Bible Christians allowed women preachers and by the age of 21 she was a widely known preacher through Devon, Cornwall and South Wales.

== Australia ==
Serena Thorne was sent to preach and help establish Bible Christianity in Queensland, Australia in 1865 and in 1870 she was invited by Samuel Way and Dr Allan Campbell to preach at Bible Christian Churches in Adelaide, South Australia. She preached to large crowds in Adelaide and travelled widely amongst the parishes of South Australia.

In March 1871 Lake married Reverend Octavius Lake (1841 – 9 September 1922), whom she had previously known in England. They were married by Rev. James Way in Samuel Way's house in Adelaide on 2 March 1871. Between 1873 and 1883 she gave birth to seven children only one of whom survived to adulthood.

==Women's Suffrage League==
In 1888 Lake was involved in the foundation meeting of the South Australian Women's Suffrage League and was appointed to the council. Lake believed gender equality was "the original design of the Creator" and combined her passion for women's suffrage with her evangelical passion. Lake shared platforms with suffragists such as Mary Lee, and used logic, wit and evangelical fervour to argue in favour of women's suffrage.

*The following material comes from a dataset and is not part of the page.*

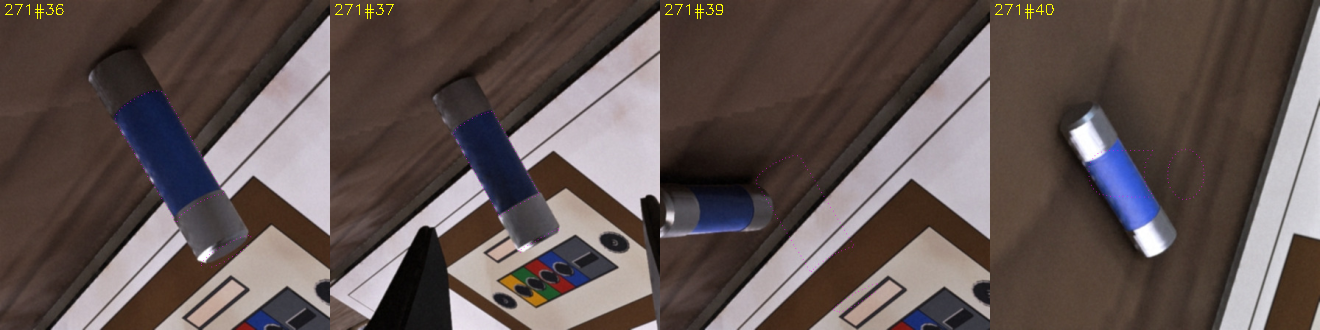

Lake was a strong believer in the evils of alcohol and felt confident that once women had the vote it would help to end the liquor trade.

==Woman's Christian Temperance Union==
In 1889 Lake was appointed to the position of Colonial Organiser of the Woman's Christian Temperance Union of South Australia as well as Suffrage superintendent of the Union. Lake travelled widely across South Australia, as well as to Broken Hill, to enrol new members and establish branches of the Union throughout country South Australia. She was, with Elizabeth Webb Nicholls (1850–1943), Maria Peacock Henderson, Mary Jane George, Hannah Chewings, and Sarah Lindsay Evans a trustee of the Union when it was incorporated in 1891. She also spread the women's suffrage message through the Union in her role as Suffrage superintendent. In an 1890 report to the Union, Lake recorded 27 new Unions she had organised across South Australia.

Lake requested each of the 65 South Australian Unions to report on the works of their women's suffrage departments, however, in her 1891 report she noted that only half replied and some did not have suffrage departments. The 1891 report provided information on the progress of women's suffrage legislation and contained an appeal from Lake to members to spread the suffrage work.

A quote from Lake's 1891 report states: "The aim of our work is to wake both men and women up to the injustice and absurdity of a national life in which the mother influence has no acknowledged authority or legal recognition.".

In 1891, Lake was made a life vice-president of the Union and stepped down from her other roles in the Union.

==Later life==
In the last ten years of her life, Lake devoted herself to evangelical and humanitarian causes. Lake was involved in the establishment of the Bible Christian Woman's Missionary Board to support missionary work in China and in 1892 she became the superintendent of evangelists.

Lake died in Adelaide, South Australia, on 9 July 1902 and is buried in Payneham Cemetery. Octavius survived her by 20 years, and was an important figure in the unified Methodist Church in South Australia.

A cousin, John Thorne (17 April 1838 – 22 August 1914), served the church in the northern areas of South Australia, arriving in 1873.